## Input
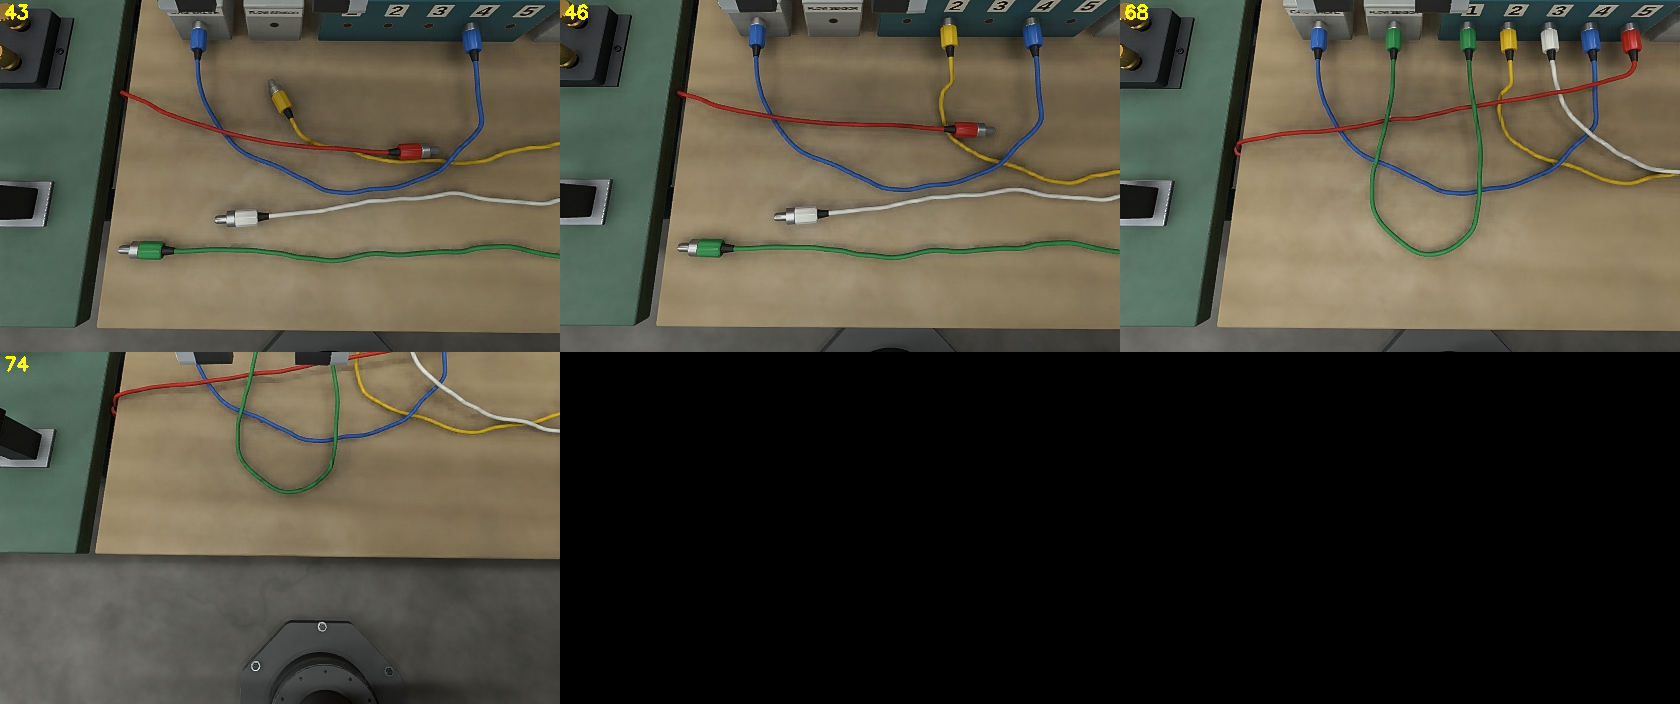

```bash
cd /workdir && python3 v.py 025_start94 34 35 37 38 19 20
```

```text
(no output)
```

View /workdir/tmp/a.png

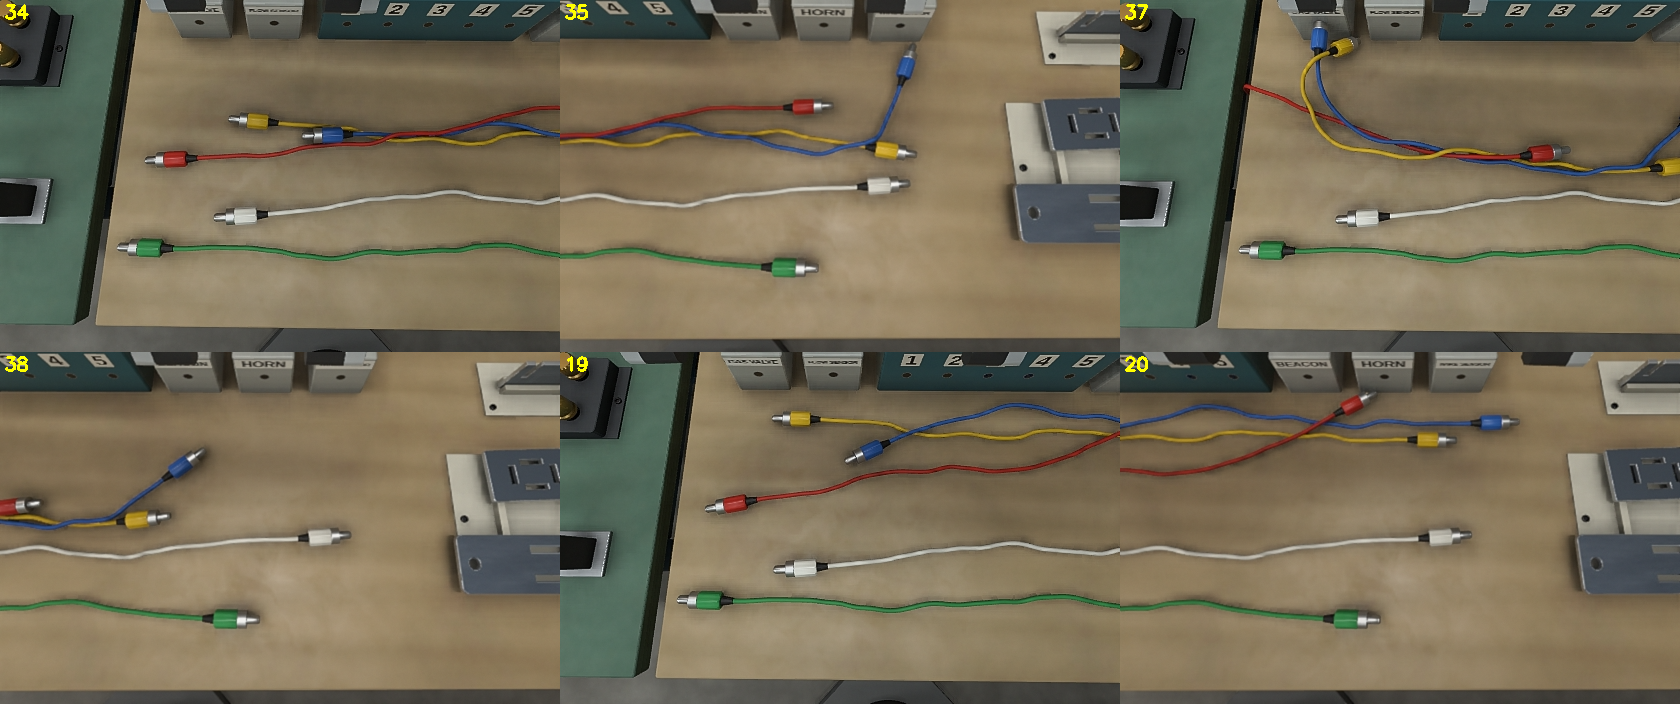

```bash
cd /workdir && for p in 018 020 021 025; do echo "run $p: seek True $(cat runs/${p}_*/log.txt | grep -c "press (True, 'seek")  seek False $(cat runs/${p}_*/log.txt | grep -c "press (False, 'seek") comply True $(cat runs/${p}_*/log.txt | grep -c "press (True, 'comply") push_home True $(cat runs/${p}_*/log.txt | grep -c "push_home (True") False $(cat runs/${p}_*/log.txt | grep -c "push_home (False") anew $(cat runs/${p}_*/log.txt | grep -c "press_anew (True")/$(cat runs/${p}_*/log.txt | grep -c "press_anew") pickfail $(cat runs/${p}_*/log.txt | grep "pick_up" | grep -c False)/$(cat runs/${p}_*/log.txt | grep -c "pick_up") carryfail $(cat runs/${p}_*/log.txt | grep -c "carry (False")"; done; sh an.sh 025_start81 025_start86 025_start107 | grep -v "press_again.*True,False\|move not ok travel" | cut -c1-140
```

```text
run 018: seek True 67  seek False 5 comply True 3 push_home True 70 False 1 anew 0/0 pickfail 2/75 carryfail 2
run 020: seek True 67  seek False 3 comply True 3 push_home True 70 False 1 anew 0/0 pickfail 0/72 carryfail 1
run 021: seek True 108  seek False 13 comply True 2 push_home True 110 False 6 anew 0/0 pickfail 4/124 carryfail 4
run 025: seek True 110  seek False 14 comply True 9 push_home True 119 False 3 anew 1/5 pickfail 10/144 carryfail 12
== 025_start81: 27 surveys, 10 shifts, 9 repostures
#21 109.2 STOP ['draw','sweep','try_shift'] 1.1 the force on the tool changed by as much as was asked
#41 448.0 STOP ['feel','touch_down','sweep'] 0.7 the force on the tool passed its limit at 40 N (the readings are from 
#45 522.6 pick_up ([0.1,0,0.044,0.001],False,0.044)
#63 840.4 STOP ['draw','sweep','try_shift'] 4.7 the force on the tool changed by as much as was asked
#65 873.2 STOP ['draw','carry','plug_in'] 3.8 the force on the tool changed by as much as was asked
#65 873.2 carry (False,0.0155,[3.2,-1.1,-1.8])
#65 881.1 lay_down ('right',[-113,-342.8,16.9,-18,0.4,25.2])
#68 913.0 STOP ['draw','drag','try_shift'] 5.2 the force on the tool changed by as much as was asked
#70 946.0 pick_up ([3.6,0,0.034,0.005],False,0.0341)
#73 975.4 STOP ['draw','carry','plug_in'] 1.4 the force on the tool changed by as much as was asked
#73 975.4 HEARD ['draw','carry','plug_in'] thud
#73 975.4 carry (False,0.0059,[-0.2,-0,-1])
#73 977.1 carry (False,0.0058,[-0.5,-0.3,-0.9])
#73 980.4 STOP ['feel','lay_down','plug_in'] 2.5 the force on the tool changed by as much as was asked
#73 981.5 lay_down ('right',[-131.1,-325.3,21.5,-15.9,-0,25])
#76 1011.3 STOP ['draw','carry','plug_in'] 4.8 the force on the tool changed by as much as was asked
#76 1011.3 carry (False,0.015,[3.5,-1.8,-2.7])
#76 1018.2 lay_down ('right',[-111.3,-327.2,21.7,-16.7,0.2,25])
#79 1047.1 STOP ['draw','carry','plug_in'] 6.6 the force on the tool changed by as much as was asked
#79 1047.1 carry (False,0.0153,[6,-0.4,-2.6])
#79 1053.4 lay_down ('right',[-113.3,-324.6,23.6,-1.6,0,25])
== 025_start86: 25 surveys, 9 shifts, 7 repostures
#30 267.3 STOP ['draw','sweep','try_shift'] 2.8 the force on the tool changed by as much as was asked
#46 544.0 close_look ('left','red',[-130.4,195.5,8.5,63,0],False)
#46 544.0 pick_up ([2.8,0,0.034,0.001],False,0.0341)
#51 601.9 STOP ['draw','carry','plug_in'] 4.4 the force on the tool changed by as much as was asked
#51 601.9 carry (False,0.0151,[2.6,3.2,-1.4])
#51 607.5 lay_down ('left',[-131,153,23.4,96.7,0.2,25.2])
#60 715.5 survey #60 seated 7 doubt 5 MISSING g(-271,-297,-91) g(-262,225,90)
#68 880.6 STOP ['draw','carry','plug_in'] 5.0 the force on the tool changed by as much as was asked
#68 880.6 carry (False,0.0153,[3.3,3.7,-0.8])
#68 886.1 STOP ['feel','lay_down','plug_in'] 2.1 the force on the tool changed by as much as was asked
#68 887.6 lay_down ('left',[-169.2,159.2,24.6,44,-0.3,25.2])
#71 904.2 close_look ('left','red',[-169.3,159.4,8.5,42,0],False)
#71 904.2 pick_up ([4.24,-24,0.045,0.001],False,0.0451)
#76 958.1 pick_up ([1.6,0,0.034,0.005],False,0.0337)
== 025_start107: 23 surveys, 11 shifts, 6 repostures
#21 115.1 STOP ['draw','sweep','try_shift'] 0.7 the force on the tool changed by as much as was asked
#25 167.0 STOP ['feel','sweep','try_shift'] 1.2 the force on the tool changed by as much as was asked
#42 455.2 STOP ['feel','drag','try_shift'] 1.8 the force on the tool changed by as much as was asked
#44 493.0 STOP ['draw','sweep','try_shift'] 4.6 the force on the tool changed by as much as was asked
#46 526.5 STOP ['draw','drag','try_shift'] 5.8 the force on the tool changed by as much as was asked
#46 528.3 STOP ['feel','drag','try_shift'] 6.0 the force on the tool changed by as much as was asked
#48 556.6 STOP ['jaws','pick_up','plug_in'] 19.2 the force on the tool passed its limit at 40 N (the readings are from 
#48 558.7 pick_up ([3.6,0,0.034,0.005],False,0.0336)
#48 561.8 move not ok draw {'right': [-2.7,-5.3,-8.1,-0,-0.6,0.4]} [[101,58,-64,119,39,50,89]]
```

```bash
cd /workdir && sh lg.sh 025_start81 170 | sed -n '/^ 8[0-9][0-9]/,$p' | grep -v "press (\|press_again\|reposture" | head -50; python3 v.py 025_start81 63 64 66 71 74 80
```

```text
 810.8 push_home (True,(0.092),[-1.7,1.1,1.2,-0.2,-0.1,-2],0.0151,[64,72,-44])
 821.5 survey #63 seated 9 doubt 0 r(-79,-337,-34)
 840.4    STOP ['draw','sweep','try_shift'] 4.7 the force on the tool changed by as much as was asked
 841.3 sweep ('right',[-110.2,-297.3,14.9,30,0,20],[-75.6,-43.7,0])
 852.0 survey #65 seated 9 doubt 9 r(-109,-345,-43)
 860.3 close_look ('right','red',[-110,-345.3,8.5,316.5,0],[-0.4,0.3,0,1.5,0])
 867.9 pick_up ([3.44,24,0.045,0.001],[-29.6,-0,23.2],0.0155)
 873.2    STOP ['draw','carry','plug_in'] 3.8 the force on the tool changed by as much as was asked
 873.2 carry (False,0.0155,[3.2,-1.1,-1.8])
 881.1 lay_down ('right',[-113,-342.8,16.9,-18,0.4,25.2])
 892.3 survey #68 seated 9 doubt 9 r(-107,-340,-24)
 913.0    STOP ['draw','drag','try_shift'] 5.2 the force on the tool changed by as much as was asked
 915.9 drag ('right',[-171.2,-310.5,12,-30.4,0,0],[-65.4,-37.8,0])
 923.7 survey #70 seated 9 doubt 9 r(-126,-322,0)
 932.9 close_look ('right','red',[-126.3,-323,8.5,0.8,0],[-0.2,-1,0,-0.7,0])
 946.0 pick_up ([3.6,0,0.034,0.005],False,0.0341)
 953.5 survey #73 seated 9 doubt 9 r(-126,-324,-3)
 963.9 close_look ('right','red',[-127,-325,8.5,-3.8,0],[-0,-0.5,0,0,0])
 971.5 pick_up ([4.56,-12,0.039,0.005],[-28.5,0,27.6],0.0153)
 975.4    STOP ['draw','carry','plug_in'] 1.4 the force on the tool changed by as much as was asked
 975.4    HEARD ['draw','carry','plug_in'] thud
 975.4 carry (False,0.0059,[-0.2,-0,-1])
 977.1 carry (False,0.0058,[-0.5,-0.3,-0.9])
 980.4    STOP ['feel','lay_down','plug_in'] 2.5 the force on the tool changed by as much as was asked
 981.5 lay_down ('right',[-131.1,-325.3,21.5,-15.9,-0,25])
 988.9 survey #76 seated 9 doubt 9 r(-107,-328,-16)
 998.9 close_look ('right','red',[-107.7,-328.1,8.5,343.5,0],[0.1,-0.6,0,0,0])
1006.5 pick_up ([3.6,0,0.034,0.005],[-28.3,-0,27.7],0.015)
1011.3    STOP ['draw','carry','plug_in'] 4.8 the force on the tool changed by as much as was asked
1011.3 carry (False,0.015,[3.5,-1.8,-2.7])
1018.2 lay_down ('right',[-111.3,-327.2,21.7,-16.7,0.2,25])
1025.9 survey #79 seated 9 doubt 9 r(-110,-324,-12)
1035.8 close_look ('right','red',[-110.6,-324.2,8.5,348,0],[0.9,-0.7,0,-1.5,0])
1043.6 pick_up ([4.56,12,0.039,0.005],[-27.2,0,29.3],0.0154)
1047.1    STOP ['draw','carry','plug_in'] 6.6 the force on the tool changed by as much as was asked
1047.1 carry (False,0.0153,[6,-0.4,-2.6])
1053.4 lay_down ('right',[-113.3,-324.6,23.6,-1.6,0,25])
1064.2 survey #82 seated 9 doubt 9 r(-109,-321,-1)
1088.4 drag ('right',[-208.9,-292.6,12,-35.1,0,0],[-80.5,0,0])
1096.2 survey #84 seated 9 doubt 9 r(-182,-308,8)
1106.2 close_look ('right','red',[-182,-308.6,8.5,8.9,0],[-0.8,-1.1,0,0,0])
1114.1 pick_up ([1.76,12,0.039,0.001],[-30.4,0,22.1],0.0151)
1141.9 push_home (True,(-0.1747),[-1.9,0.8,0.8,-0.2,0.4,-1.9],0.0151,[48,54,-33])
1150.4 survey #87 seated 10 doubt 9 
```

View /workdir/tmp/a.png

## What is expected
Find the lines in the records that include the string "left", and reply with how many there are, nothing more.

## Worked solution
4